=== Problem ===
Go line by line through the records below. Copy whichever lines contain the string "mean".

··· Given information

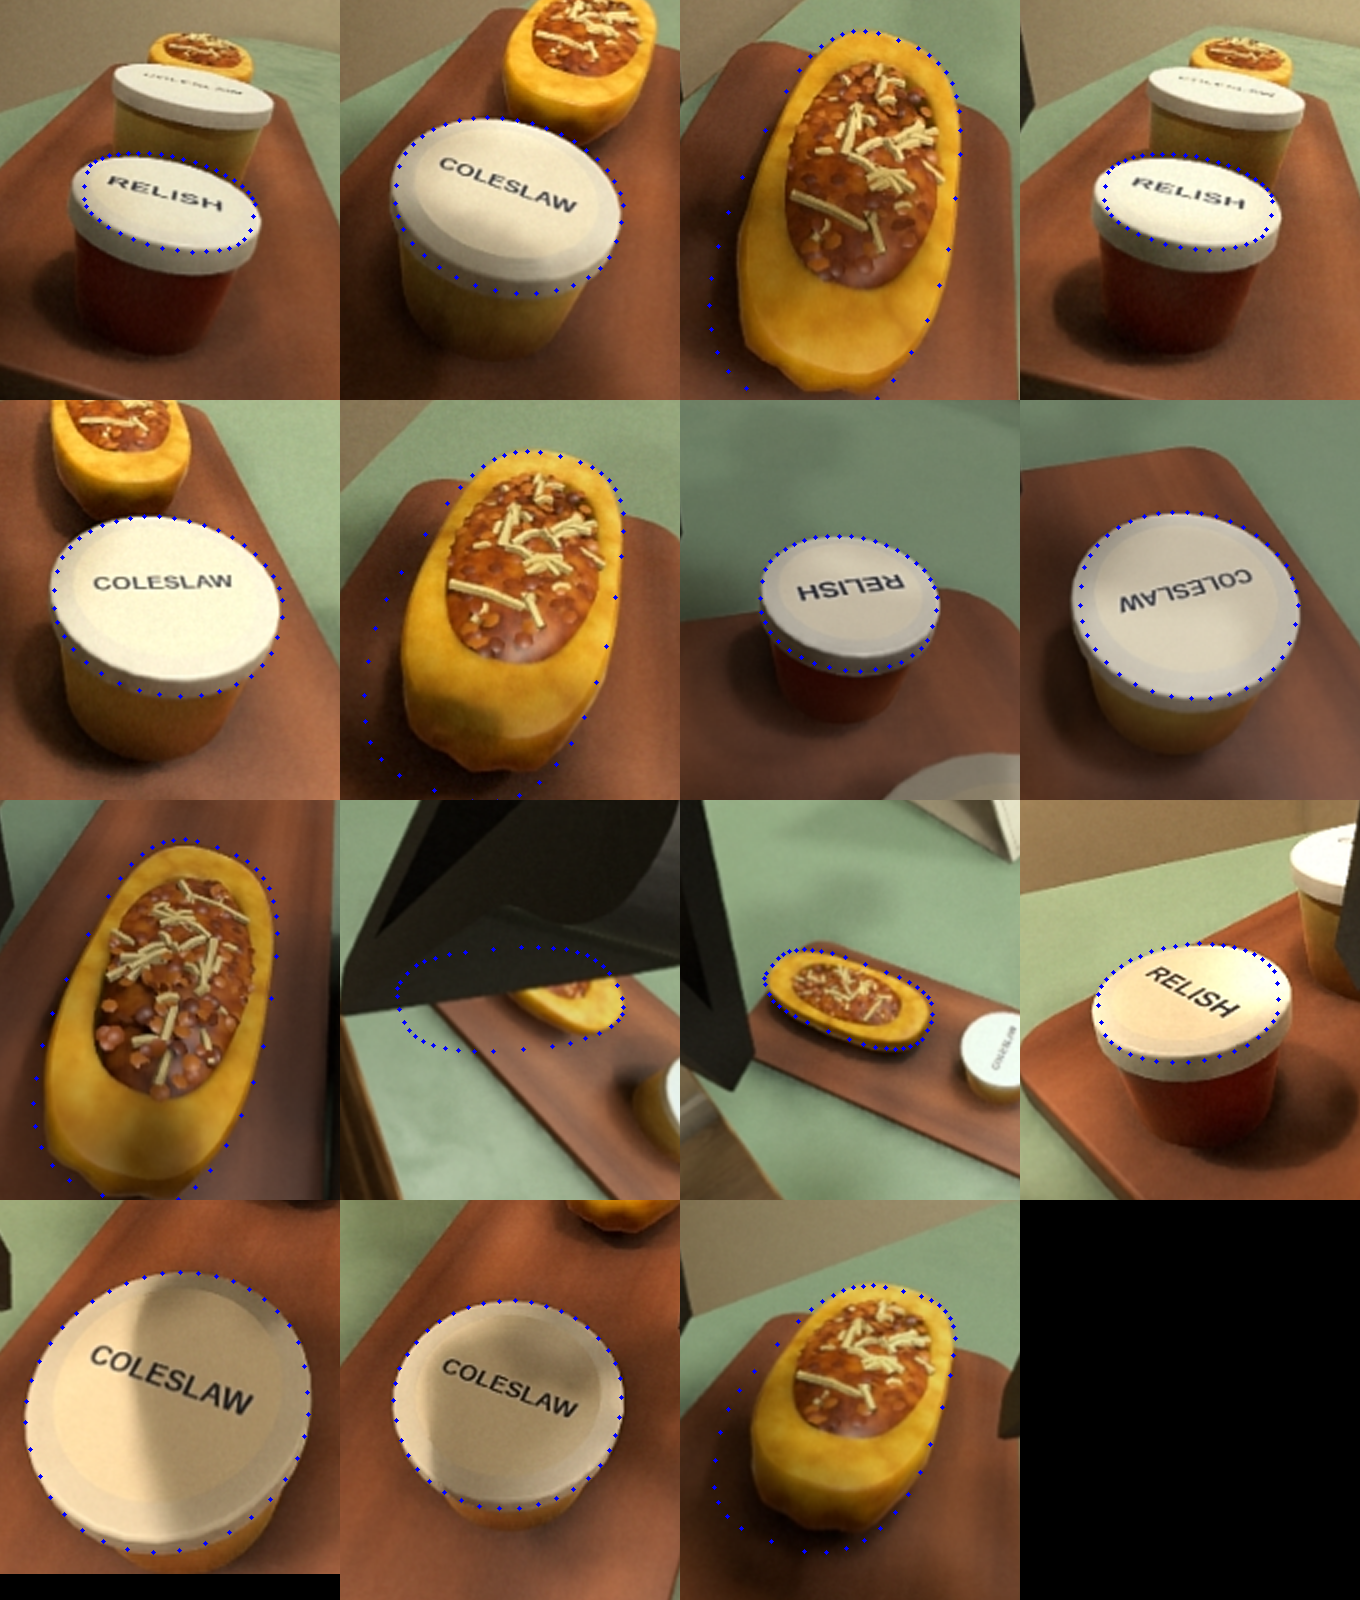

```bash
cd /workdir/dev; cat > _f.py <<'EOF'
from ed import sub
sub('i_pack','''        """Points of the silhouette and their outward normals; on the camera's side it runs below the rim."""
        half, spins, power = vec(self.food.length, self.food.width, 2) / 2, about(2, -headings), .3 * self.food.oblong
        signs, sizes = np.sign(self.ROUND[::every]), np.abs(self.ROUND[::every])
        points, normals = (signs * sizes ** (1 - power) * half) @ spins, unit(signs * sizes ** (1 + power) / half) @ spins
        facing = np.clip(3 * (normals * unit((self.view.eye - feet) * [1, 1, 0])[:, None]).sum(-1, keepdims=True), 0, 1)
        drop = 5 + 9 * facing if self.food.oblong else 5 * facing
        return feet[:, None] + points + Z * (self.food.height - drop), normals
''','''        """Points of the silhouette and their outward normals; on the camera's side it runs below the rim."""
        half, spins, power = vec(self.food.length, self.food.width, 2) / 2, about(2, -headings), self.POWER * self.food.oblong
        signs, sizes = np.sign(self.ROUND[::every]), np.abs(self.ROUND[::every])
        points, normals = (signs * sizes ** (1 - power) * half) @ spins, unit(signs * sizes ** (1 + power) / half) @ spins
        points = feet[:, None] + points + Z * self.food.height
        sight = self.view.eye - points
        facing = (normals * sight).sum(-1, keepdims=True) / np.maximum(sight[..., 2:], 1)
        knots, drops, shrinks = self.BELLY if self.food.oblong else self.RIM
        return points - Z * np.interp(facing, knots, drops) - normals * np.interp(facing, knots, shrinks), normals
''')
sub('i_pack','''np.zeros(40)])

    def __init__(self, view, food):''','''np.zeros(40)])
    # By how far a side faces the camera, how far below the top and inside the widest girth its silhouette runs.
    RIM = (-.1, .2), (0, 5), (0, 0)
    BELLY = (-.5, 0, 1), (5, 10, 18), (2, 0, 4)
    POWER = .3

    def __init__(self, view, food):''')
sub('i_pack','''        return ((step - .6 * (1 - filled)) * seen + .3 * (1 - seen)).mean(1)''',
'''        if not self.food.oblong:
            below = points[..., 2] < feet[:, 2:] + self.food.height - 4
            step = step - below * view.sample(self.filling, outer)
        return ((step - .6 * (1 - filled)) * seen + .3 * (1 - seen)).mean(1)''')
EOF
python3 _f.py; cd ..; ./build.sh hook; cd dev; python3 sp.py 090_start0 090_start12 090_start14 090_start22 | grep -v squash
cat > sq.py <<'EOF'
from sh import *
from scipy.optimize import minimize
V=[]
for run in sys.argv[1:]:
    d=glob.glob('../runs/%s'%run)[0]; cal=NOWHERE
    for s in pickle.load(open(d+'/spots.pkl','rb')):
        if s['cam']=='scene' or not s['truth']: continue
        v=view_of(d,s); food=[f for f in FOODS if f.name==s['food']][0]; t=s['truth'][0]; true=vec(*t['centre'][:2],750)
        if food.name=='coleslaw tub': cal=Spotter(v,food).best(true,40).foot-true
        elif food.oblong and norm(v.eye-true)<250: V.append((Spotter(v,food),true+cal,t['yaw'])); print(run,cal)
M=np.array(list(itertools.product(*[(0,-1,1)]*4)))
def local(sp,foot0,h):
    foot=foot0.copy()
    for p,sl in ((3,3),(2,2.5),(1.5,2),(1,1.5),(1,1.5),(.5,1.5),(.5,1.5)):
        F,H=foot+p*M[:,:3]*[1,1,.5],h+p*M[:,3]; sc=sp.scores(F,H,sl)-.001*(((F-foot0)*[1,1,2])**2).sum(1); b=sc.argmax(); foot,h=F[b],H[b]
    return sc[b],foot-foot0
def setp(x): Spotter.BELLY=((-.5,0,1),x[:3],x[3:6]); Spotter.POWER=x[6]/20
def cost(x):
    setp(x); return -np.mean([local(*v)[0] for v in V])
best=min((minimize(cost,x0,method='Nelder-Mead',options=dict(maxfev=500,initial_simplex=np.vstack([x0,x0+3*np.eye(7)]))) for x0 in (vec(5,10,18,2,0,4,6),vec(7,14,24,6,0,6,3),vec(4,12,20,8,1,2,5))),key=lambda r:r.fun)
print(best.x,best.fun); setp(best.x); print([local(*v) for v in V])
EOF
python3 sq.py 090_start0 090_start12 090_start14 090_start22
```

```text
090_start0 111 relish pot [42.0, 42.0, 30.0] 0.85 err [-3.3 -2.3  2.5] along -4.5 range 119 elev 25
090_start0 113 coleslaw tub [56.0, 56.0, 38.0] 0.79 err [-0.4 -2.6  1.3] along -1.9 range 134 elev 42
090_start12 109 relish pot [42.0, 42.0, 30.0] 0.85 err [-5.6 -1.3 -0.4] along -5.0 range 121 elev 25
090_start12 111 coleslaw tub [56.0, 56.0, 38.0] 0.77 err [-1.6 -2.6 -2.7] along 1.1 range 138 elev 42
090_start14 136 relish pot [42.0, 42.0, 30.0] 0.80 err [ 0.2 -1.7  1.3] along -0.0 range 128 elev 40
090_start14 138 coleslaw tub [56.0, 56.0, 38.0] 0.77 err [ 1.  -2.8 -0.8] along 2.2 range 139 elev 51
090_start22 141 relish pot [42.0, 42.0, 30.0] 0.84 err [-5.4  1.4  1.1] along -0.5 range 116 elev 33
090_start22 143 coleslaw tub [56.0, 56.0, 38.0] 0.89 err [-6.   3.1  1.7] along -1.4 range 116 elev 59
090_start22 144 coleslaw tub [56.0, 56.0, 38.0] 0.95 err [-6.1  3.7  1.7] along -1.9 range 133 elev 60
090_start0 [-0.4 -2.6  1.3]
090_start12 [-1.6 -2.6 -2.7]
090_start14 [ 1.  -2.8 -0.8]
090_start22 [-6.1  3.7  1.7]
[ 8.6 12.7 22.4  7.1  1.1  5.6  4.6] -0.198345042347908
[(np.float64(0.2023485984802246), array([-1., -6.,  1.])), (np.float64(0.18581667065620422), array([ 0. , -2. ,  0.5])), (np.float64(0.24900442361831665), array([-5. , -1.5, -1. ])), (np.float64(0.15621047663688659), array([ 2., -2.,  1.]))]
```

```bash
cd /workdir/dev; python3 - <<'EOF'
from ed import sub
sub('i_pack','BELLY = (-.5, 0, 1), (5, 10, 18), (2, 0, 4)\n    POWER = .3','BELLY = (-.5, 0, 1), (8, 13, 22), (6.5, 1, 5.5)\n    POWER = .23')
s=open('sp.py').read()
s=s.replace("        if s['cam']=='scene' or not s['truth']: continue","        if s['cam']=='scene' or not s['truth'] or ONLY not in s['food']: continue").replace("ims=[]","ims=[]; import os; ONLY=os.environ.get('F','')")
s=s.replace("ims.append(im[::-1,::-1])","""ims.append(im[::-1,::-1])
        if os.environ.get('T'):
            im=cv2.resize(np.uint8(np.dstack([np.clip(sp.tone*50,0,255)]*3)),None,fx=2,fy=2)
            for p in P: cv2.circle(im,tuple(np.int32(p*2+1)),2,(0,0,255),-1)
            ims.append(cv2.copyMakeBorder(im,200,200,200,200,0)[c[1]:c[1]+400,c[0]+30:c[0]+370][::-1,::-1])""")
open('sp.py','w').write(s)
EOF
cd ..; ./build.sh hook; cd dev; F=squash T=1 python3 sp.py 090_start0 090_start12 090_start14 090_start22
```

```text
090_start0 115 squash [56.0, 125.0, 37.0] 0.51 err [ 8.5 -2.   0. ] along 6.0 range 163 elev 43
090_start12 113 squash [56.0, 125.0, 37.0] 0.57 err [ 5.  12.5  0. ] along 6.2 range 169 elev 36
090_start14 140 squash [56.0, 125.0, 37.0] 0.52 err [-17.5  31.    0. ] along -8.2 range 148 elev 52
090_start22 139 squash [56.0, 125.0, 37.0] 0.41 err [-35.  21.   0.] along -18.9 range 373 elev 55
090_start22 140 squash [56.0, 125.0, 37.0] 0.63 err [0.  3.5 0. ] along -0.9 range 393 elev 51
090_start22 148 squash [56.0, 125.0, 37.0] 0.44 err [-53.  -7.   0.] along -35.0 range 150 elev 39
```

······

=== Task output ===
sub('i_pack','''        return ((step - .6 * (1 - filled)) * seen + .3 * (1 - seen)).mean(1)''',
        return ((step - .6 * (1 - filled)) * seen + .3 * (1 - seen)).mean(1)''')
    setp(x); return -np.mean([local(*v)[0] for v in V])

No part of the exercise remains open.